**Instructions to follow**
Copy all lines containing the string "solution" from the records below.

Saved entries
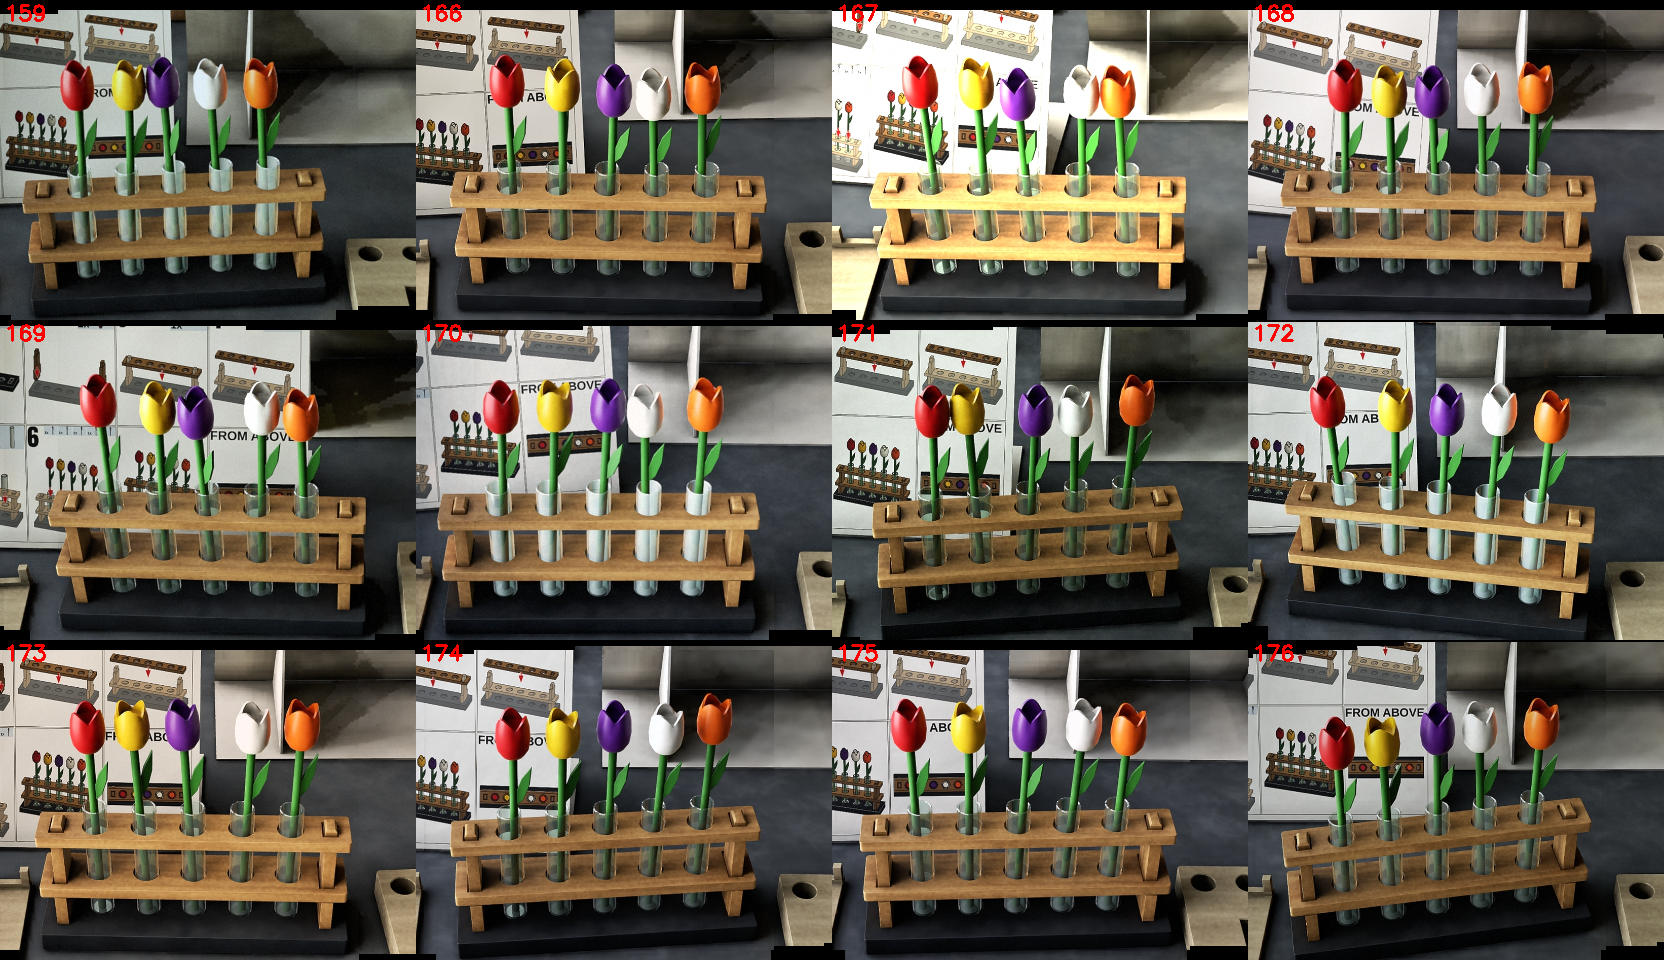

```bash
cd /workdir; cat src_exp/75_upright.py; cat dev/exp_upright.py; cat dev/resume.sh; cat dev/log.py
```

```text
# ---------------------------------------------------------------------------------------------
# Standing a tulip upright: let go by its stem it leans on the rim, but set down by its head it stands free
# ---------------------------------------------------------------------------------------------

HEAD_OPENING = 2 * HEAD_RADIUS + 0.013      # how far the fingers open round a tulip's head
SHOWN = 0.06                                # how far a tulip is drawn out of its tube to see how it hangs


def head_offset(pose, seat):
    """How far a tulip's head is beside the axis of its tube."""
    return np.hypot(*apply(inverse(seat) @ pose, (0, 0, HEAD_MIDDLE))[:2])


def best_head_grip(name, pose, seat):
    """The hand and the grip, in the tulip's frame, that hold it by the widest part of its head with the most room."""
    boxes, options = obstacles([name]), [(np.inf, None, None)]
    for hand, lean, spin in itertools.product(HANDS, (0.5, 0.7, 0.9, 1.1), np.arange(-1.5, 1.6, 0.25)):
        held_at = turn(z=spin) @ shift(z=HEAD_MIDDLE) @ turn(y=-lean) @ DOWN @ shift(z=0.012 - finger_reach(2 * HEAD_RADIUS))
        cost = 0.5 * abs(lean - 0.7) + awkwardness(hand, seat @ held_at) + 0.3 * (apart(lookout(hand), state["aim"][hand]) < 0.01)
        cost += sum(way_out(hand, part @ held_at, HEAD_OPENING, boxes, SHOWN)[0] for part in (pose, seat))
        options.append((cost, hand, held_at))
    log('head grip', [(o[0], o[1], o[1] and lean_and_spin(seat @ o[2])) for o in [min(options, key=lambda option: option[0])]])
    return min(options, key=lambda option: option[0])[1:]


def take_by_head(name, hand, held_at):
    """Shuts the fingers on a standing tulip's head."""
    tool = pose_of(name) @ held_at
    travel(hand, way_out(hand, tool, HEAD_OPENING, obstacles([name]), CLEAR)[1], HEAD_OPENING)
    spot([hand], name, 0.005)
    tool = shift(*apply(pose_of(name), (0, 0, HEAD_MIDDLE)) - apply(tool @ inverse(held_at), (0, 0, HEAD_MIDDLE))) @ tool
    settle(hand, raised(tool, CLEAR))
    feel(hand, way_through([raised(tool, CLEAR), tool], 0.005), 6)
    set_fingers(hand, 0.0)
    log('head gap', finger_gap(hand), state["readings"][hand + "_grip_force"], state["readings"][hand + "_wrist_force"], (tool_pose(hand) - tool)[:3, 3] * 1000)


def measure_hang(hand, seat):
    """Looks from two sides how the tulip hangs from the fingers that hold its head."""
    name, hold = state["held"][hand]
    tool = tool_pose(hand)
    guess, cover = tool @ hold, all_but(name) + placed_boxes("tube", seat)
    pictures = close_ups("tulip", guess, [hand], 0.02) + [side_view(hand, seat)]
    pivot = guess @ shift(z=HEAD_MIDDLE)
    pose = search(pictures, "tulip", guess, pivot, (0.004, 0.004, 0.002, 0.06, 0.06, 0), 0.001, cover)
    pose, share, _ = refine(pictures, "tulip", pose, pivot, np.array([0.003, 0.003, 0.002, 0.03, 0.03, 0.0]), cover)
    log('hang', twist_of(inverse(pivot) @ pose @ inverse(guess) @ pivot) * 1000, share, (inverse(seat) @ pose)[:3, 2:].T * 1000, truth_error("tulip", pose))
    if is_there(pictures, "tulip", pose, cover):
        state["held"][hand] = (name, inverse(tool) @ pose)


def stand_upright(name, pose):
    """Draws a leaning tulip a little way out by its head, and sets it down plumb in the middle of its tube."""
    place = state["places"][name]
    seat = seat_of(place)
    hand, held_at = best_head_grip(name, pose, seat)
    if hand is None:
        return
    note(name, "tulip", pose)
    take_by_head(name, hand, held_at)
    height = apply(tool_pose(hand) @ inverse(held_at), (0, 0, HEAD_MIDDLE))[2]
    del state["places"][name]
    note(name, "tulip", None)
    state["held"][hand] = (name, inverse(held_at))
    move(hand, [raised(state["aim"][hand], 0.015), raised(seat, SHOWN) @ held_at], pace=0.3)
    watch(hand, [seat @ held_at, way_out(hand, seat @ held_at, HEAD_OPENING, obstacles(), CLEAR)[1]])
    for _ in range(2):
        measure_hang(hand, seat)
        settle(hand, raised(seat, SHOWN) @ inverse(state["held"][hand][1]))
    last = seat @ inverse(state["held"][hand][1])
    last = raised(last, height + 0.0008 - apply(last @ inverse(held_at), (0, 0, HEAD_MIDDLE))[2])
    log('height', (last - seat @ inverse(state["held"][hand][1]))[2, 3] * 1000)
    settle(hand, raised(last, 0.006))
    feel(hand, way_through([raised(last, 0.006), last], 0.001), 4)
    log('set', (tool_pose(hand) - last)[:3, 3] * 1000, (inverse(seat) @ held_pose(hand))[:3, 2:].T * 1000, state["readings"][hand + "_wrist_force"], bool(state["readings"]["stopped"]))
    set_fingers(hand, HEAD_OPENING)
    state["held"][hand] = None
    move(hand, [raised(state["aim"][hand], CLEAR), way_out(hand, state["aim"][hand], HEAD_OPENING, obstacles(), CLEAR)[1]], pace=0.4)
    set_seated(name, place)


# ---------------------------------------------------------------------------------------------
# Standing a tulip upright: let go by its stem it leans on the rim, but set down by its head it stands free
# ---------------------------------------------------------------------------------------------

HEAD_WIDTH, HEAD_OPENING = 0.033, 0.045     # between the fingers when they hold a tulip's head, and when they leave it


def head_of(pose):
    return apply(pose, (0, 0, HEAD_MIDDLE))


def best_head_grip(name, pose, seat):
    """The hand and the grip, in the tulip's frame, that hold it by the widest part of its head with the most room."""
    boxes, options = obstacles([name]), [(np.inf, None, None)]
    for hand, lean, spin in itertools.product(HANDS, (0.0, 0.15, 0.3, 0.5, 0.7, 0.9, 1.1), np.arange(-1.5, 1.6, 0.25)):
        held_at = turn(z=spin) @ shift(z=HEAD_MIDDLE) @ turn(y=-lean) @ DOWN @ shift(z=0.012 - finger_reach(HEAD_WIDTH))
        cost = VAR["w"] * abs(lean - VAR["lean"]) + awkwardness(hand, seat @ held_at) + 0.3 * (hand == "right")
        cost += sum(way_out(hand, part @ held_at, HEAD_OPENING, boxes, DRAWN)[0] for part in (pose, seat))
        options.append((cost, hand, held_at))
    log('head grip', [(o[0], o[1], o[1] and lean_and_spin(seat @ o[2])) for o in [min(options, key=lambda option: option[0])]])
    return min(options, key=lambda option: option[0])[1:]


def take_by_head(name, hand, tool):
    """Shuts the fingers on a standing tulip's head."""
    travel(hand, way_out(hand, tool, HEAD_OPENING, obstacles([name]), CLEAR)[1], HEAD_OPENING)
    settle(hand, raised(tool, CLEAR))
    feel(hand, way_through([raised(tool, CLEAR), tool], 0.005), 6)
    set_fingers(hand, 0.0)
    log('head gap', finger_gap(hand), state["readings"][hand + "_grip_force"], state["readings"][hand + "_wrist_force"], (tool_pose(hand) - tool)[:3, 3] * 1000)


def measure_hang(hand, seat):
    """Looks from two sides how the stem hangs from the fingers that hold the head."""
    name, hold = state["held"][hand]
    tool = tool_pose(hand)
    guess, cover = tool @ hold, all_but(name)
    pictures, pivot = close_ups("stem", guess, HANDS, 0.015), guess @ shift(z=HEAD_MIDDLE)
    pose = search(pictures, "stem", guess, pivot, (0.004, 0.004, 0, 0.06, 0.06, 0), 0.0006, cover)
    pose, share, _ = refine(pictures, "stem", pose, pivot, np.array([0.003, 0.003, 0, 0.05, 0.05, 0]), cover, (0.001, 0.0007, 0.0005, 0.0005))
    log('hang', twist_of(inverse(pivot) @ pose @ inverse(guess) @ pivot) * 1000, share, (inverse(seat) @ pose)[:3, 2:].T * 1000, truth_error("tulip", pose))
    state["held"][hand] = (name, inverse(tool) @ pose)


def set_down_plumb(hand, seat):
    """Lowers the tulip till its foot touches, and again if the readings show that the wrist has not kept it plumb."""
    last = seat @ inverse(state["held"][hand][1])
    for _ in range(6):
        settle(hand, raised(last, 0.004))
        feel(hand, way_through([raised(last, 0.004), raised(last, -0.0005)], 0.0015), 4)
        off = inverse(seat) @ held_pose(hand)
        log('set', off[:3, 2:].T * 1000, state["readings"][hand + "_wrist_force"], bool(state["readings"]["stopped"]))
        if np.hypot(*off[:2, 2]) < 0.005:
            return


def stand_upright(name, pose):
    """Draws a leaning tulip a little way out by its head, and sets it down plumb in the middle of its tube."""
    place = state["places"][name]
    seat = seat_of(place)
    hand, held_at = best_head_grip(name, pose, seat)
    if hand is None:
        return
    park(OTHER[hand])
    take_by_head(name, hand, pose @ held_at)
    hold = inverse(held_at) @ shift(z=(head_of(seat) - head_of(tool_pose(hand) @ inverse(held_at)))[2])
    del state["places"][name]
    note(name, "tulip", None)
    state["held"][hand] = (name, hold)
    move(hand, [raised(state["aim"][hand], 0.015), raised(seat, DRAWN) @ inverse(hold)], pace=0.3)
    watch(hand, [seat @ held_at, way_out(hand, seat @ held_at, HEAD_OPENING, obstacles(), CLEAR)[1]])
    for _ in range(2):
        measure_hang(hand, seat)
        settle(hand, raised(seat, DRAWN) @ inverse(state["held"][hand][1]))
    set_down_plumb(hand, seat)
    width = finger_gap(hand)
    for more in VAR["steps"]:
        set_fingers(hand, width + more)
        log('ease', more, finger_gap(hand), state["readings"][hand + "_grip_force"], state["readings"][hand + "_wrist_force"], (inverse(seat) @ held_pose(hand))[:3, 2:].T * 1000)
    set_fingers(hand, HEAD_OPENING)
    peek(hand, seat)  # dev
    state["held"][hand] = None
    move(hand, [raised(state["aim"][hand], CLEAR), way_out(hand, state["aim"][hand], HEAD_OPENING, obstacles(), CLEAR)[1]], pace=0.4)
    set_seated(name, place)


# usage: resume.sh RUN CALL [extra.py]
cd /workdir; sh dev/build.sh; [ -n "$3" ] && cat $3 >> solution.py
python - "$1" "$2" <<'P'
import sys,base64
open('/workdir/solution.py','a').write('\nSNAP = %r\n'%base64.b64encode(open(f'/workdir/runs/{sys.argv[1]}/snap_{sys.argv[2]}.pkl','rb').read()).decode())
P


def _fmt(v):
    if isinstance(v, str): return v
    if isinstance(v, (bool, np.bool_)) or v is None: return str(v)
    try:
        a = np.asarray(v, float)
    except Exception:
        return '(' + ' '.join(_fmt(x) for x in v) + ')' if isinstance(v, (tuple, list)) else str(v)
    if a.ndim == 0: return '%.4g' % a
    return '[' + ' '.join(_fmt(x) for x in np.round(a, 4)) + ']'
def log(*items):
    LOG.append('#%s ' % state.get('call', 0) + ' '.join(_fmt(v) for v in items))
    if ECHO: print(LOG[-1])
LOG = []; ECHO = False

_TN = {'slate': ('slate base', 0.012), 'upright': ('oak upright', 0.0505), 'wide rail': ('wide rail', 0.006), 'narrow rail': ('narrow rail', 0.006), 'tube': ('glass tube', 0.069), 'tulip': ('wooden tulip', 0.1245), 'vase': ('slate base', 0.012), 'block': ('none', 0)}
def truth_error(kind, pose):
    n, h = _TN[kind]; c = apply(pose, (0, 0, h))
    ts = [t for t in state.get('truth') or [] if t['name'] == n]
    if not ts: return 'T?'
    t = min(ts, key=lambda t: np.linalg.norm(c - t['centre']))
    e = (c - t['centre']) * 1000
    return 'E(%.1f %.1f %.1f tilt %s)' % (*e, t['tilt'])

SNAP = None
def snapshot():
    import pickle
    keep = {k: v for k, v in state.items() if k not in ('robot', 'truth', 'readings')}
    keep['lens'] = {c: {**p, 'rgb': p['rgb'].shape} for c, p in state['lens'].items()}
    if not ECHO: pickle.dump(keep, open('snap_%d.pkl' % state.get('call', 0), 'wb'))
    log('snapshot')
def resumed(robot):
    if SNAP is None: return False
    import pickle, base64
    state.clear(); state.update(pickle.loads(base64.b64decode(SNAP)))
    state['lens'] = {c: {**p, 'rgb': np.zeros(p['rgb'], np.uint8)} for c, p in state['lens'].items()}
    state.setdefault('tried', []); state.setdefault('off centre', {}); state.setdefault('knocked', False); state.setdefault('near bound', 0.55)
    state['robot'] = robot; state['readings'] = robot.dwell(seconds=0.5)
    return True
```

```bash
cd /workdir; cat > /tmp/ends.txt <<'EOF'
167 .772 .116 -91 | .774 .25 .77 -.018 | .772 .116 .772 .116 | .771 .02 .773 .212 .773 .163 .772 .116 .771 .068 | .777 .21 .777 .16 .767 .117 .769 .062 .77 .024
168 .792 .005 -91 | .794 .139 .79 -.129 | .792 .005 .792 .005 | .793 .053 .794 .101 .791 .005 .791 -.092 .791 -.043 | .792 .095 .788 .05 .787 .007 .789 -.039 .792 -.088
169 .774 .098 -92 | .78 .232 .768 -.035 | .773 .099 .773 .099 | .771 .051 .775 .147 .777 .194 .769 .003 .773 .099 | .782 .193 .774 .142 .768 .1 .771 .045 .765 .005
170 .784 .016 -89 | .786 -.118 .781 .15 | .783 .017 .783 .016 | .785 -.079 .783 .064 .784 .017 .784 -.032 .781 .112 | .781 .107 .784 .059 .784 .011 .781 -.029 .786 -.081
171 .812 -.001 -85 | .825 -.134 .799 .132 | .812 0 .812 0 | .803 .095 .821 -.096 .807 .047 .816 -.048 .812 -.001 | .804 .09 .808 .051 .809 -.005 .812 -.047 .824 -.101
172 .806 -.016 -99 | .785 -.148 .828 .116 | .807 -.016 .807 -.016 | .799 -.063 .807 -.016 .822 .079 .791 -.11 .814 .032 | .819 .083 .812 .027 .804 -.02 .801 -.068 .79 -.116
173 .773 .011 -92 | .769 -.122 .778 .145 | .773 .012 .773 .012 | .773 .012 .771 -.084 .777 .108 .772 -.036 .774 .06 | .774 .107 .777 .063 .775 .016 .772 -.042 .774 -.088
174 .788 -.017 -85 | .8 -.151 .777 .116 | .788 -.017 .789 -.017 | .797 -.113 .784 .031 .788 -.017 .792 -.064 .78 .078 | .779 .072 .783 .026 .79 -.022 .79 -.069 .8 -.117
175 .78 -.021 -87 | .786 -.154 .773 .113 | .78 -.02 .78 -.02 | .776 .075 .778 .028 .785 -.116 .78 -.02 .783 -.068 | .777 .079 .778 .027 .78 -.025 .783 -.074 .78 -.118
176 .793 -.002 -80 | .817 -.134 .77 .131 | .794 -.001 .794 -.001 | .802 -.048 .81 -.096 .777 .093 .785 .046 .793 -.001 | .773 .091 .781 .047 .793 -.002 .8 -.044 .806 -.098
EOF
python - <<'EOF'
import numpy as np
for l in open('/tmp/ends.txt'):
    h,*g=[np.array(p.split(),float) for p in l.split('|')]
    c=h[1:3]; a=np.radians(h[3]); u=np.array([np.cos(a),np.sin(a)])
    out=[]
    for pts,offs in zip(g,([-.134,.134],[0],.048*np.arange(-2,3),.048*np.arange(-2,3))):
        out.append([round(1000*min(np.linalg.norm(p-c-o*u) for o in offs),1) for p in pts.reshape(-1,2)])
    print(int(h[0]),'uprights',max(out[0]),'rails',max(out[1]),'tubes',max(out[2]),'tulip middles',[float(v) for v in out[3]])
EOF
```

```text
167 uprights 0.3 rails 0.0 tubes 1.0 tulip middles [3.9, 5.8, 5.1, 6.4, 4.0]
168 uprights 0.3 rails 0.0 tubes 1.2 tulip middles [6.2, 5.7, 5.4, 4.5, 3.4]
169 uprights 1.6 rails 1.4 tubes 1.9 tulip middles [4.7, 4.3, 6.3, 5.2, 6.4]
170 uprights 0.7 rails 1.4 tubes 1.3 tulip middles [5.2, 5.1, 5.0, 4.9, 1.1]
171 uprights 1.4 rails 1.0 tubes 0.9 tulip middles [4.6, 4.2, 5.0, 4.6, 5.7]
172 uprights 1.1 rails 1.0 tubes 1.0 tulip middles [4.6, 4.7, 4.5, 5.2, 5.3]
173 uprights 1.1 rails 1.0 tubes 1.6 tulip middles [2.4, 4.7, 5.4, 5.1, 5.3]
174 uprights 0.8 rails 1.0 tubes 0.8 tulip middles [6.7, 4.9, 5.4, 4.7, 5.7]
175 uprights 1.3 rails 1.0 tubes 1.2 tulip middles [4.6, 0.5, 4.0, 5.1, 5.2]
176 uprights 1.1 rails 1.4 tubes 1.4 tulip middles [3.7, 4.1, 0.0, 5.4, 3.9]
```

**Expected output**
cd /workdir; sh dev/build.sh; [ -n "$3" ] && cat $3 >> solution.py
open('/workdir/solution.py','a').write('\nSNAP = %r\n'%base64.b64encode(open(f'/workdir/runs/{sys.argv[1]}/snap_{sys.argv[2]}.pkl','rb').read()).decode())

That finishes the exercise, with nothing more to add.